Estará a Polónia preparada para um conflito armado?

Da entrevista do general resulta um diagnóstico pessimista: a Polónia não está preparada para um conflito em grande escala e continua a agir sobretudo de forma reativa.

A entrega dos Badgers é um passo na direção certa, mas - como salienta Komornicki - um passo com pelo menos 20 anos de atraso.

"A capacidade de um exército não se mede no início de uma guerra, mas ao fim de um mês, de seis meses, de um ano. Se tivermos a capacidade assinada e apoiada pela indústria de defesa ocidental, onde adquirimos este armamento, por exemplo, Patriot, HIMARS ou Abrams, eles serão utilizados imediatamente. São necessários três mísseis para abater um míssil de manobra ou balístico russo, que será equipado com lançadores Patriot e um míssil custa três ou quatro milhões de dólares. Encomendámos cerca de 1 000 destes mísseis aos Estados Unidos. Os americanos vão produzir mais de 600 no total este ano. E no próximo ano planeiam produzir cerca de mil. Portanto, tudo o que a Polónia precisa é o que os americanos vão produzir num ano.

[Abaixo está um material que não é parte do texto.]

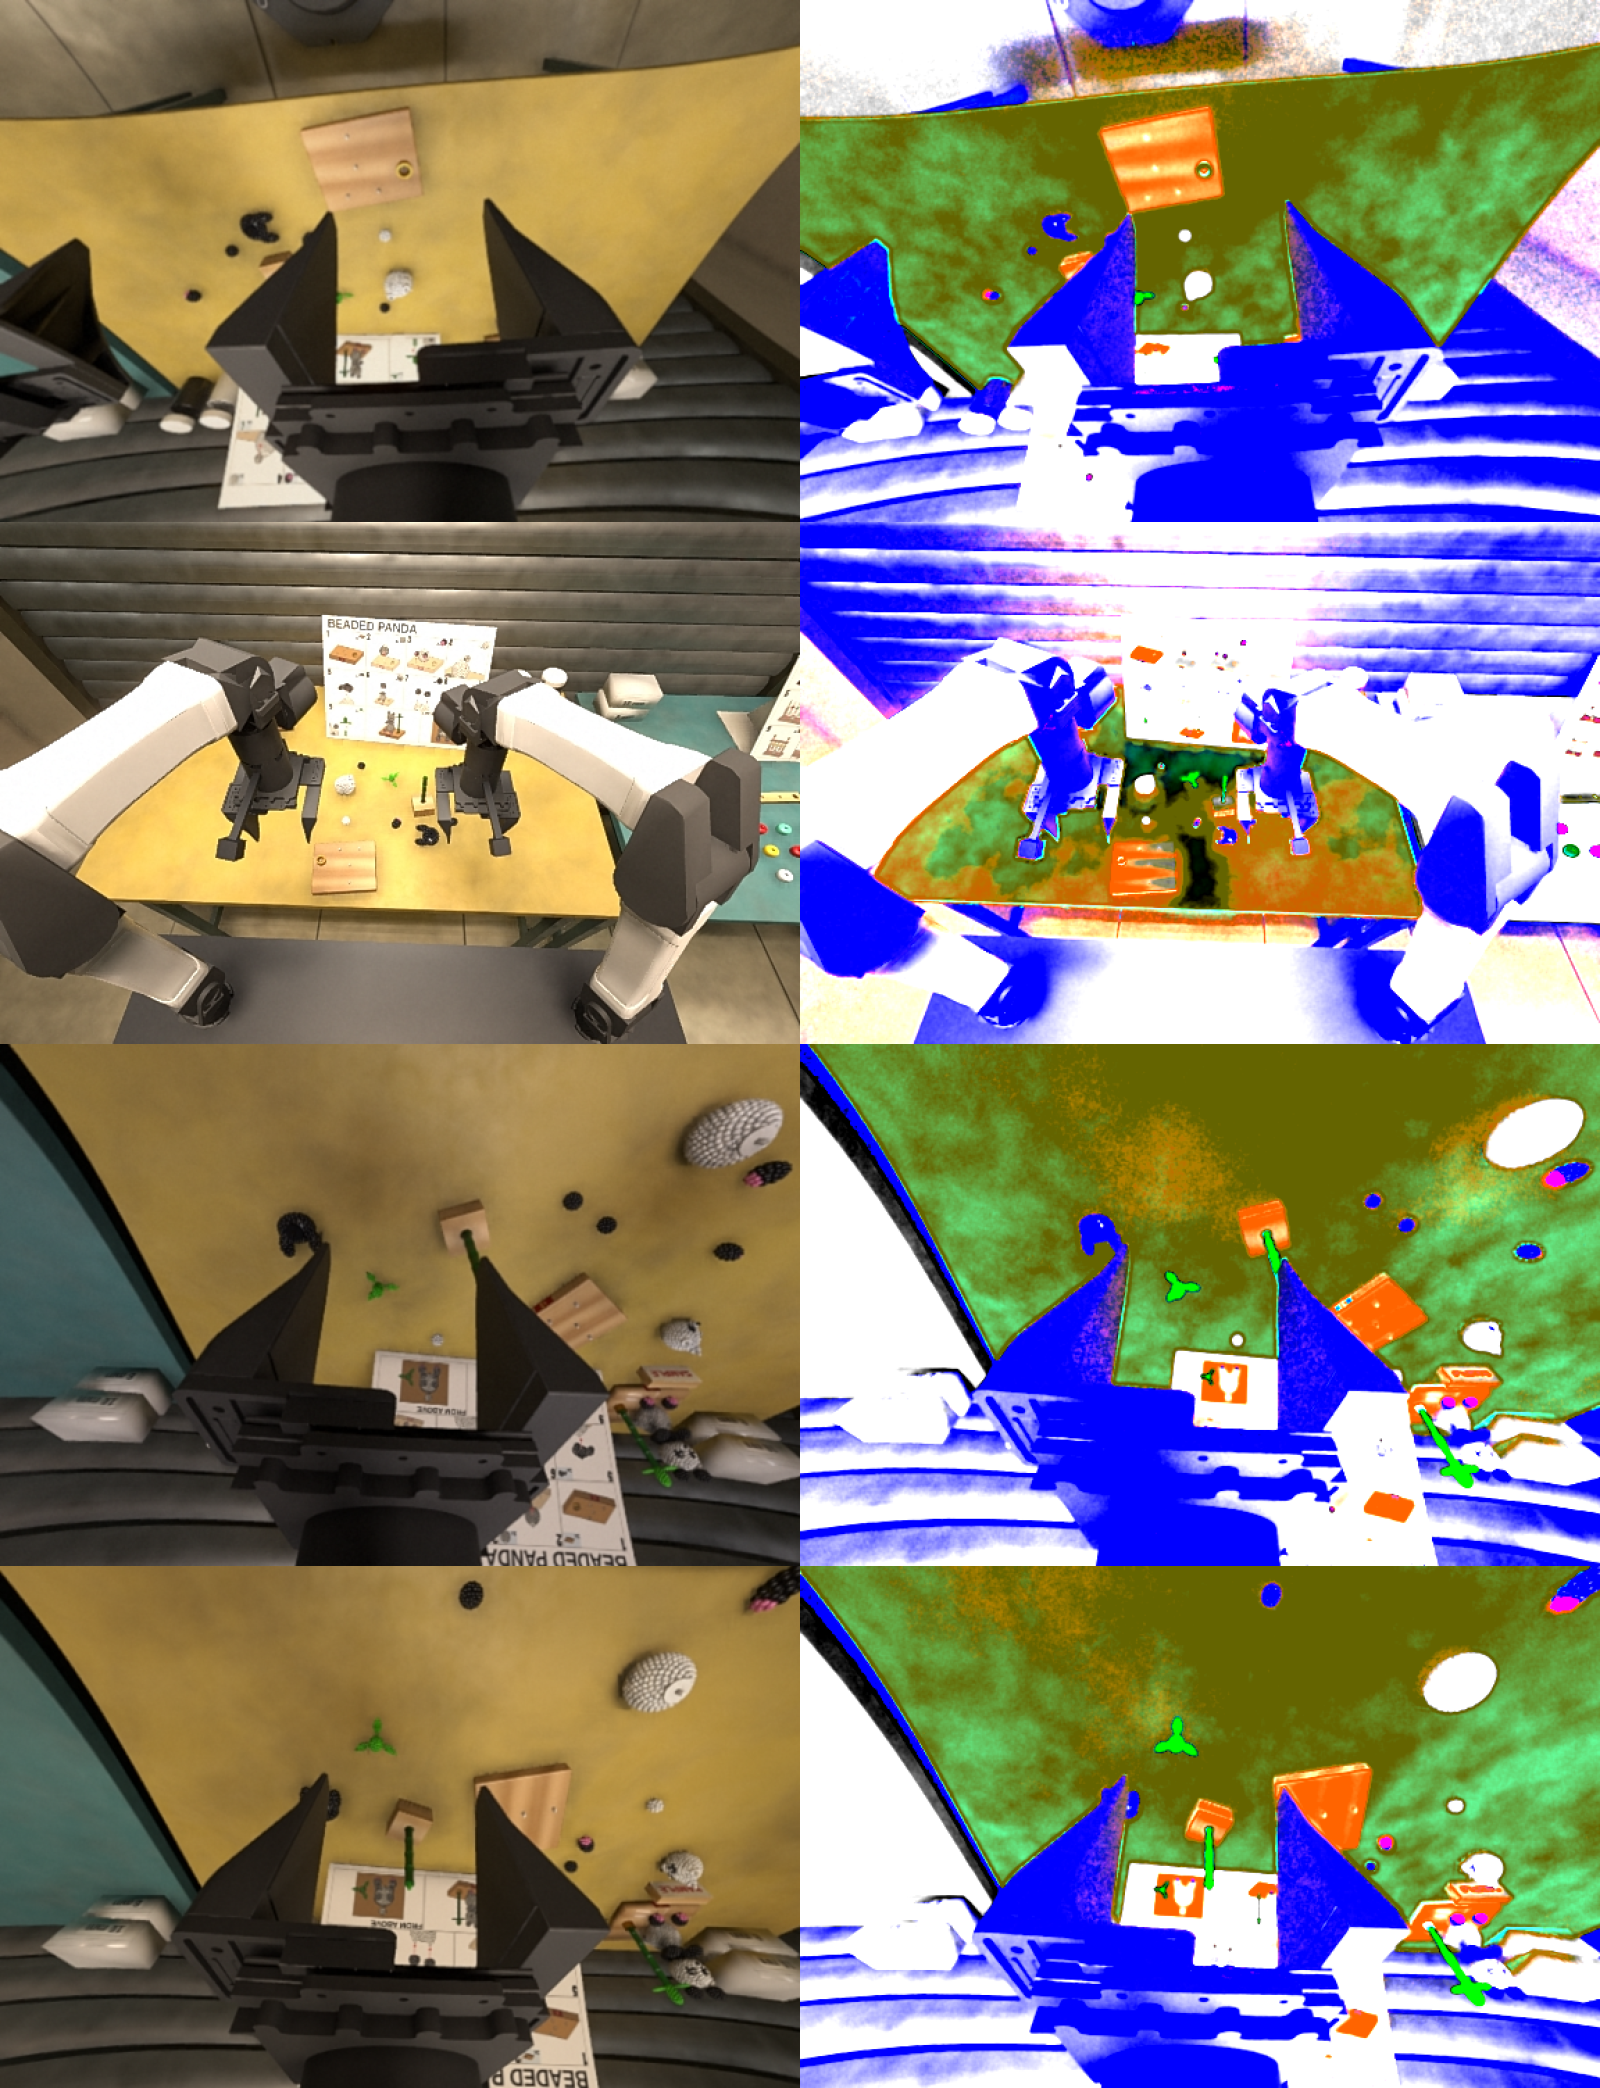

E aqui precisamos de ajudar a Ucrânia, precisamos de construir um escudo europeu".

A Polónia entre a aspiração e a necessidade

As palavras de Komornicki podem ser lidas como um aviso. A Polónia tem de passar das compras ao estrangeiro para uma verdadeira autonomia militar e económica. Caso contrário, ficará eternamente dependente dos outros - da sua produção, das suas decisões e do seu ritmo.

Tendo como pano de fundo a política agressiva da Rússia e a potencial erosão do apoio americano à Europa, temos de intensificar as nossas próprias acções e mostrar responsabilidade:

"Já hoje, os americanos estão a tomar a decisão de que estão a cambalear em muitos sítios. E não é claramente por capricho de Trump, é porque os americanos estão a enfraquecer. Alguém está a pisar os seus pés. A China? É exatamente isso. Isto não é uma brincadeira. E a Europa, tal como naquela família italiana. Este homem de 40 anos, tal como uma criança de cinco anos, anda às cavalitas dos pais, bem, ele vai praticamente ficar com os pais para o resto da vida porque é fixe para ele. E assim a Europa tem estado a cavalgar nas costas das capacidades dos Estados Unidos. A guerra na Ucrânia mostrou que a Europa só tem dinheiro. Não pode comprar a si própria, mas à indústria americana. Acontece que estes mísseis de fabrico europeu não são muito eficazes. Não faremos outros sistemas, como tanques, por enquanto, mas também construiremos o K2 sob licença coreana, só que já devia ter sido lançado há muito tempo, é preciso gente, os anões não o fazem, são precisos especialistas, soldadores, engenheiros, etc.".

E a Polónia, sublinha o general, tem potencial para isso:

"Temos um enorme capital de pessoas jovens e talentosas... tudo é possível. Só é preciso desregulamentar e pensar em termos de Estado".

Como conclui Komornicki:

"O Estado e as forças armadas são os servidores da sociedade. O orçamento delega na sociedade a multiplicação e a garantia da segurança. O mais importante é a paz, o desenvolvimento e a sobrevivência da nação. Esta é a nossa razão de ser e tudo deve estar subordinado a isso, não à guerra, não ao desleixo, não à prodigalidade".